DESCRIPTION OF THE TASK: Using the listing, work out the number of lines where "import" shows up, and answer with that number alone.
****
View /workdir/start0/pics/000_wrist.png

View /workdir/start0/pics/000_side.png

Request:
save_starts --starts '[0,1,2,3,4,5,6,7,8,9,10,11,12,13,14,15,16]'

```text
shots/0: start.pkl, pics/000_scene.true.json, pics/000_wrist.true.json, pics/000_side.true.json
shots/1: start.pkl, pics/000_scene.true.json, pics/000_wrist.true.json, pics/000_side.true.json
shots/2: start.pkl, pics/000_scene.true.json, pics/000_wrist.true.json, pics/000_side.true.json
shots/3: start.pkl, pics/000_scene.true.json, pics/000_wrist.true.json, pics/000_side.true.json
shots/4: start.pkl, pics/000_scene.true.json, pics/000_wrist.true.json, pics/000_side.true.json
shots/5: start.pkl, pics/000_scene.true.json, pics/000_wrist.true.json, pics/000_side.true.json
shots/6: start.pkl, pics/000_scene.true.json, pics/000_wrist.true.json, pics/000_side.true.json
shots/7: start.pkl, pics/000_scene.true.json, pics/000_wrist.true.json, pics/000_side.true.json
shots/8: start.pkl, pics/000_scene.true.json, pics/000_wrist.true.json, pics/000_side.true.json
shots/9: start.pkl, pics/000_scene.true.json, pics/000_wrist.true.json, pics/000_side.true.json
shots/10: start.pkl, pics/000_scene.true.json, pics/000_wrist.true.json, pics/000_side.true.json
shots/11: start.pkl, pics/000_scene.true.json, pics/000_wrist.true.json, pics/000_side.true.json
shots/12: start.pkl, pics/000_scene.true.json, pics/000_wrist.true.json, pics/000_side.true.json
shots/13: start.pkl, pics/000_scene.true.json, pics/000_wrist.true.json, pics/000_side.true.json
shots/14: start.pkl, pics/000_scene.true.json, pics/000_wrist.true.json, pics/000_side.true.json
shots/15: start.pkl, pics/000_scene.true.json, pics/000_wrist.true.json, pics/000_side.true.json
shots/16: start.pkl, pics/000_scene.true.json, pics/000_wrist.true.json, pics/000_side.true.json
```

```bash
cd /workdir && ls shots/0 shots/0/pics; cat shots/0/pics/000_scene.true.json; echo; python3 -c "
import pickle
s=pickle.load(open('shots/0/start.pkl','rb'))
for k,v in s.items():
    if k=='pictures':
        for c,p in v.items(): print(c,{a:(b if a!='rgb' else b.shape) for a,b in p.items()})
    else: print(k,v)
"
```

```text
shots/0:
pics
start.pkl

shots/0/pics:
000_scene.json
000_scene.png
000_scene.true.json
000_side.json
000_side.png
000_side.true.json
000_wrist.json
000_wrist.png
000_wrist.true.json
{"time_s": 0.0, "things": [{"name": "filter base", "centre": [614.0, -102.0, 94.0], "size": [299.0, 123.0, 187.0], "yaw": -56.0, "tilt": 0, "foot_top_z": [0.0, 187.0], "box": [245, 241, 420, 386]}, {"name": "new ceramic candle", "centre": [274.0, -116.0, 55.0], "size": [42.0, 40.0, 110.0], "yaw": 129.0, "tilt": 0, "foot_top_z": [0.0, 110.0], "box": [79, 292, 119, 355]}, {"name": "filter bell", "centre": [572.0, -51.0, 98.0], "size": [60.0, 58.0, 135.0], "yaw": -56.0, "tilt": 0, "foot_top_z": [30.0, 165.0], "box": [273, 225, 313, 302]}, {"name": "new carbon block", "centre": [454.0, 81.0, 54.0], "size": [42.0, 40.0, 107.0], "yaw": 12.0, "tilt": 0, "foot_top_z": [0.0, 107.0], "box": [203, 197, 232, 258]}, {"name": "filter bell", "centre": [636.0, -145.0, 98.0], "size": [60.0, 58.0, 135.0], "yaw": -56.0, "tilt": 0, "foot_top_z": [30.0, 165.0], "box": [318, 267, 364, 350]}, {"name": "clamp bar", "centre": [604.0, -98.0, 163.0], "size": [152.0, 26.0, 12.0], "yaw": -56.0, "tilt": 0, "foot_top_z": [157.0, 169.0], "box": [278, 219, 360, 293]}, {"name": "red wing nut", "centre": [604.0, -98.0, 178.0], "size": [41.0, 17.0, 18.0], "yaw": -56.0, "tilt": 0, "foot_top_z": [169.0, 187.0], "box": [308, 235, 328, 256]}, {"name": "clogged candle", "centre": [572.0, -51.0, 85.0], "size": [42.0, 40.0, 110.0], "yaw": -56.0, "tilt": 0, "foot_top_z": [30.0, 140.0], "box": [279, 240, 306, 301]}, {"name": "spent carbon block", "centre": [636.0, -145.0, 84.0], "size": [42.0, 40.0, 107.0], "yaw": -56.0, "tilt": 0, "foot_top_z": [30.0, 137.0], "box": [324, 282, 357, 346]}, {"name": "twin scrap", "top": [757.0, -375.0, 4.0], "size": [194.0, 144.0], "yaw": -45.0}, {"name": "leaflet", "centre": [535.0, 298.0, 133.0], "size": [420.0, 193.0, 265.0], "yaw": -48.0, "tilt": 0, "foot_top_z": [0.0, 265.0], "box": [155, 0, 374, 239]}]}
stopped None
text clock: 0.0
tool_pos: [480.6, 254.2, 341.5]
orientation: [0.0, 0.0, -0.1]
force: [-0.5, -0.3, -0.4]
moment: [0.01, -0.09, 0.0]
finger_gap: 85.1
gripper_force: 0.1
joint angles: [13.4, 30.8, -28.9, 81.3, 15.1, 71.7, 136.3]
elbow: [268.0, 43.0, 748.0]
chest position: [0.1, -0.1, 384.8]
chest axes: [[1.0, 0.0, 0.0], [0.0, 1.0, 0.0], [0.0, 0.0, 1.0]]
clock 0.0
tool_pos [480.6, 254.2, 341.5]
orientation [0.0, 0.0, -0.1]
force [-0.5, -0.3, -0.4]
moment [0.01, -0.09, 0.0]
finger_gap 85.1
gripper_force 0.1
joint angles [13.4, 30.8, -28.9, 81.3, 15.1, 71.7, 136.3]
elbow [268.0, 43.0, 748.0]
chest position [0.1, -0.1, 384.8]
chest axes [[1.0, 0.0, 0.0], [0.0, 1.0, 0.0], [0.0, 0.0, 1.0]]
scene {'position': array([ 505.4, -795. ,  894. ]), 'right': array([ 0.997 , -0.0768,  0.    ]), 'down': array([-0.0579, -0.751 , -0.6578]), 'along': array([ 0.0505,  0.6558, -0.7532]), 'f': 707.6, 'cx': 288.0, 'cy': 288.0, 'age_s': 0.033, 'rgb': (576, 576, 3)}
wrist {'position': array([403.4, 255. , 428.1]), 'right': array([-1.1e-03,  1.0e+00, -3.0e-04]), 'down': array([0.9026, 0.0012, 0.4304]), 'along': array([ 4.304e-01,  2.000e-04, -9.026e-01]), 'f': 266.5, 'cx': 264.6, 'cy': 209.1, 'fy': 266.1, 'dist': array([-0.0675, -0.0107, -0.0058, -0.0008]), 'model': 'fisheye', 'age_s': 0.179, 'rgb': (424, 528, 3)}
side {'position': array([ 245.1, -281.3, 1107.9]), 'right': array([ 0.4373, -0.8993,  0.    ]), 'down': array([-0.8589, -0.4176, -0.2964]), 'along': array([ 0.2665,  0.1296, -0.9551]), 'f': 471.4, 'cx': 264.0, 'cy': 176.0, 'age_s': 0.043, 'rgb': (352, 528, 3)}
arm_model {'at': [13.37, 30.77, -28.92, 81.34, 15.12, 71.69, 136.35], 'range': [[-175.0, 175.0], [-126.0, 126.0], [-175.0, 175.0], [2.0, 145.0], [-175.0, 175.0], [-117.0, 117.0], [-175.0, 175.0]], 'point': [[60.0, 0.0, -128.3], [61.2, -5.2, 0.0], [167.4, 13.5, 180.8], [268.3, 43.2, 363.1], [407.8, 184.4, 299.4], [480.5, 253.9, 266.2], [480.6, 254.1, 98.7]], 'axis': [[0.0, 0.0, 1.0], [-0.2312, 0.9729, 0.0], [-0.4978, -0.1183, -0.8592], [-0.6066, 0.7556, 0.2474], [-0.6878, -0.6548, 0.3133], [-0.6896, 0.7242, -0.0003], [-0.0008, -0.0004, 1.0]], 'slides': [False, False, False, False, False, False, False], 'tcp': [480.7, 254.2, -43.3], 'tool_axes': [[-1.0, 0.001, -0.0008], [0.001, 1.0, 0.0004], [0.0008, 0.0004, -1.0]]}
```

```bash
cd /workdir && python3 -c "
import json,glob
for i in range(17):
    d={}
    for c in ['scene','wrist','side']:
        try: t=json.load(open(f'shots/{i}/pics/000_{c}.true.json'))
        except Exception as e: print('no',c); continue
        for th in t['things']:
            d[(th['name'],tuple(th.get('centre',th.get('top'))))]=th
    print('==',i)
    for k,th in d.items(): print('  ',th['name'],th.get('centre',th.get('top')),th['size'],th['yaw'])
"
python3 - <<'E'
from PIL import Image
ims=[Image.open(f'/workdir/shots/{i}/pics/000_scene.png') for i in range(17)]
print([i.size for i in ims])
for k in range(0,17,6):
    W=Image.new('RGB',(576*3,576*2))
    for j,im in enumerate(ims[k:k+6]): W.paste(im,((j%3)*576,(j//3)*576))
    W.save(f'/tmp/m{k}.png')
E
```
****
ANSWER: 3